As far as origin stories go in the ever-expanding world of AI, Evan Valenti’s Safewaters.AI isn’t a bad one. About five years ago, the SEO specialist was doing AI projects in New York that predicted trends like crime and cancer, and for a bit of light relief, decided to learn to surf in Narragansett. After one session, he saw a news report that eight great white sharks had been tagged right where he’d been surfing. “I began to wonder if we could treat shark attacks like ‘shark crime’ and use similar techniques to forecast the risk for surfers and beachgoers,” Valenti told The Inertia.
The ability to forecast shark risk has, arguably, never been more pressing or more in demand. Last week in Australia, a 39-year-old man was killed by a shark whilst spearfishing on the Great Barrier Reef. This came a few days after another fatal attack on another spearfisherman at a coral reef off Rottnest Island.

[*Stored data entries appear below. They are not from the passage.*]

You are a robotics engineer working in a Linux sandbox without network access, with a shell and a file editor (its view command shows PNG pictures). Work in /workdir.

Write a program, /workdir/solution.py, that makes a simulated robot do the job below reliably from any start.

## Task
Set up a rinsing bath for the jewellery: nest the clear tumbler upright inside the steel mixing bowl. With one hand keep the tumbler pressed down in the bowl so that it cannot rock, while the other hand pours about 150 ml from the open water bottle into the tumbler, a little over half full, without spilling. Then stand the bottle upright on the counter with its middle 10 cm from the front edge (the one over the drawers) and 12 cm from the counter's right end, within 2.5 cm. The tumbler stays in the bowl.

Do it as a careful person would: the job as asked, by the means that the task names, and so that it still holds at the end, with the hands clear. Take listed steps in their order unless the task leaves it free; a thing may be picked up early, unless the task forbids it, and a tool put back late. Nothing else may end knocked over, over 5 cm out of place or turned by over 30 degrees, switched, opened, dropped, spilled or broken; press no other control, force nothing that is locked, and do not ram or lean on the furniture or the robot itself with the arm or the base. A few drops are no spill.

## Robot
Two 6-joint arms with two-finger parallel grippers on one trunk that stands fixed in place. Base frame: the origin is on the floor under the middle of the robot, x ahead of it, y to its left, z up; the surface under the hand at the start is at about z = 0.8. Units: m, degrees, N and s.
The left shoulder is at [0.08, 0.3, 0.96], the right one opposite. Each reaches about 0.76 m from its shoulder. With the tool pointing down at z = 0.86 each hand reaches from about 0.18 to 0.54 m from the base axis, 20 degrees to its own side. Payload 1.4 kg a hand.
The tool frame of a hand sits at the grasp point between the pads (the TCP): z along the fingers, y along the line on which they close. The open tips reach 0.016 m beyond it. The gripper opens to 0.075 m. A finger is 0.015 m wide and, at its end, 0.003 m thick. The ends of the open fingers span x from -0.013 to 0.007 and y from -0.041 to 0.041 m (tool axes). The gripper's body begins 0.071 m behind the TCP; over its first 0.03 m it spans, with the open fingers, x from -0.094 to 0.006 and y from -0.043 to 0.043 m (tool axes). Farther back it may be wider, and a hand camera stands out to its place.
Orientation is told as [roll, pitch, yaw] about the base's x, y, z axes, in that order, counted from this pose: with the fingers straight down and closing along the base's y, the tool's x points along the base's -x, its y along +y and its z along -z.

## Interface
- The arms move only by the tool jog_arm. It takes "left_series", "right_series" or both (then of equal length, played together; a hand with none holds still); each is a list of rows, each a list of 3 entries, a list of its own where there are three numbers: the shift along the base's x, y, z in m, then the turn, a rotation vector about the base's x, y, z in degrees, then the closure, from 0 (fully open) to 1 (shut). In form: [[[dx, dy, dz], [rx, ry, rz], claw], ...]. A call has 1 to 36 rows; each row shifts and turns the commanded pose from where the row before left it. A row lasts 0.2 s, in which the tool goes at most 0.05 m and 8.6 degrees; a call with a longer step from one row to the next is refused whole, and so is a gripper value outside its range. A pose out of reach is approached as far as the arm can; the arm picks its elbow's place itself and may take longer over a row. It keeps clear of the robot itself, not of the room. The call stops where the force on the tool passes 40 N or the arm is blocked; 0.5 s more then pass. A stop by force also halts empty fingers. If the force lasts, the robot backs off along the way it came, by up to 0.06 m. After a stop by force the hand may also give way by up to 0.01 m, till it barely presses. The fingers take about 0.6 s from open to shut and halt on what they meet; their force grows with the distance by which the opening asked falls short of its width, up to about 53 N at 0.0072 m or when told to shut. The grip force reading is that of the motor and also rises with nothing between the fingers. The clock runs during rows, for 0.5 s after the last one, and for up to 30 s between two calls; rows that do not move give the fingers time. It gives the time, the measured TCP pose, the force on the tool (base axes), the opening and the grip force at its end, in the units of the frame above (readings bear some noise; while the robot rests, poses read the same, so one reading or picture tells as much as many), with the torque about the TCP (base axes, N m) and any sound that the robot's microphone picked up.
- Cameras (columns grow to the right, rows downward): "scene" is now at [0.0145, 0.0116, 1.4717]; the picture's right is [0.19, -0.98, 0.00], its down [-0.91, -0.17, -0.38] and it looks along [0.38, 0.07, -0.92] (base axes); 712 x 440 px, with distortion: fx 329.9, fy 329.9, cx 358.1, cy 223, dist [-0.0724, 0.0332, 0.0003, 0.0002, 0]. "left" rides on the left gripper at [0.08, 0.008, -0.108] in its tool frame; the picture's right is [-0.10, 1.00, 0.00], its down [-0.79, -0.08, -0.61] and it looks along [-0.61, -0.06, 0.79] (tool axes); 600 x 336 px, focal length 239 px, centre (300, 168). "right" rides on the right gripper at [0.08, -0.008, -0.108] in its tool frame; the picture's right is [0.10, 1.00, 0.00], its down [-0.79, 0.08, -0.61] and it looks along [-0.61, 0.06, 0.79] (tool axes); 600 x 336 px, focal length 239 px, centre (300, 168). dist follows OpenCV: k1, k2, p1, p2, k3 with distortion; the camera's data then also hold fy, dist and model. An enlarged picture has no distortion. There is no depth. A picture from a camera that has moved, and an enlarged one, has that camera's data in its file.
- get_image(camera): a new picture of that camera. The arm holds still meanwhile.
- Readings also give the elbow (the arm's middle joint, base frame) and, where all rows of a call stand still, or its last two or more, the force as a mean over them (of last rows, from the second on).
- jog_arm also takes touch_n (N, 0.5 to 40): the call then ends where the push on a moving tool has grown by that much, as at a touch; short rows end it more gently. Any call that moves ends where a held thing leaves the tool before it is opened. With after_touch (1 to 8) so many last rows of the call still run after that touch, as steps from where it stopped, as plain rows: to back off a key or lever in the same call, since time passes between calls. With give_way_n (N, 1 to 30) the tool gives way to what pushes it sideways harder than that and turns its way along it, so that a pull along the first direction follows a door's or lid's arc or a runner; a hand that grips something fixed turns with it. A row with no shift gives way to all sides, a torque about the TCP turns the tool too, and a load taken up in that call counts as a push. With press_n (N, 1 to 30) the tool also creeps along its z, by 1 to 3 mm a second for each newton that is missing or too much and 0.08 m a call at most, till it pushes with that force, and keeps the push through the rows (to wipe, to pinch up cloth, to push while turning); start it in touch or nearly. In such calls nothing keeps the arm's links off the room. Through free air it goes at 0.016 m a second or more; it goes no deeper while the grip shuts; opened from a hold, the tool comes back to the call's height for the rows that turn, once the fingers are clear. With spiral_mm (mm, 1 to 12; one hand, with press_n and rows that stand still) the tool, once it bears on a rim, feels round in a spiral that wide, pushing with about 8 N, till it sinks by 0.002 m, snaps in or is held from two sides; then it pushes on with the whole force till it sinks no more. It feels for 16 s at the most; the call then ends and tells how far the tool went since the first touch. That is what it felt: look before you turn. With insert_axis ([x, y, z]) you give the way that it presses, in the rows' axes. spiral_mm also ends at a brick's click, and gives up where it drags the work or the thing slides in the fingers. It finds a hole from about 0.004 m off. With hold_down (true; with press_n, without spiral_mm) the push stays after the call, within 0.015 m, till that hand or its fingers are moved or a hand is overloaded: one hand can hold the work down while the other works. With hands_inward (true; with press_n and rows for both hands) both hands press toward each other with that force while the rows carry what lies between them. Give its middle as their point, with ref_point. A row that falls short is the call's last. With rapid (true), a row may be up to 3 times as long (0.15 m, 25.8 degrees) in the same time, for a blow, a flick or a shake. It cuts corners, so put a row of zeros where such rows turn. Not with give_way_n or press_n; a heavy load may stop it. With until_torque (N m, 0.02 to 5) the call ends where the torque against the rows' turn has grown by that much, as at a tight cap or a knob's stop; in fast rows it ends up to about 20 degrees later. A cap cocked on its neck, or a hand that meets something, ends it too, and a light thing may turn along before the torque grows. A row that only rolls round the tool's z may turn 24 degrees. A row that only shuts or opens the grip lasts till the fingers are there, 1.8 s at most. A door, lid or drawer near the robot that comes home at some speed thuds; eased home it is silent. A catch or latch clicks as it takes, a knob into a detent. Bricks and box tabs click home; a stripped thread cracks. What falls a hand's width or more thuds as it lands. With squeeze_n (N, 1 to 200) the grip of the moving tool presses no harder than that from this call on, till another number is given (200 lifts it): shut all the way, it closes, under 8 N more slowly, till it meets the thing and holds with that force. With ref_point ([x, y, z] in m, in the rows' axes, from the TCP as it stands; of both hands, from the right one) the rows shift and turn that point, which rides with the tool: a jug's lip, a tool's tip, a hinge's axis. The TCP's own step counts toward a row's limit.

As of May 26, there have been 19 shark attacks this year in Australia, six of which were fatal. In January, there had been four bull shark attacks within 48 hours in Sydney. A 12-year-old boy died in Sydney Harbor, whilst well-known surfer Mercury Psillakis was hit at Long Reef. Another shark attack at nearby Manly hours later left a 27-year-old with “life-changing” injuries.
“On our site, our database showed that our app had identified Manly and the surrounding beaches as high risk on the days of those attacks,” said Valenti. “We also successfully forecasted a high shark risk at Boca Grande, on the day of an unfortunate shark attack last June.”
The real-life data followed the theory. He had tested over 1,600 previous attacks over 200 years, and the model had correctly categorized 89 per cent of those days as “high-risk.”

The question is how? In layman’s terms, the platform leverages sophisticated artificial intelligence methods, combining comprehensive historical shark attack records with precise marine weather forecasts to provide reliable shark attack risk assessments.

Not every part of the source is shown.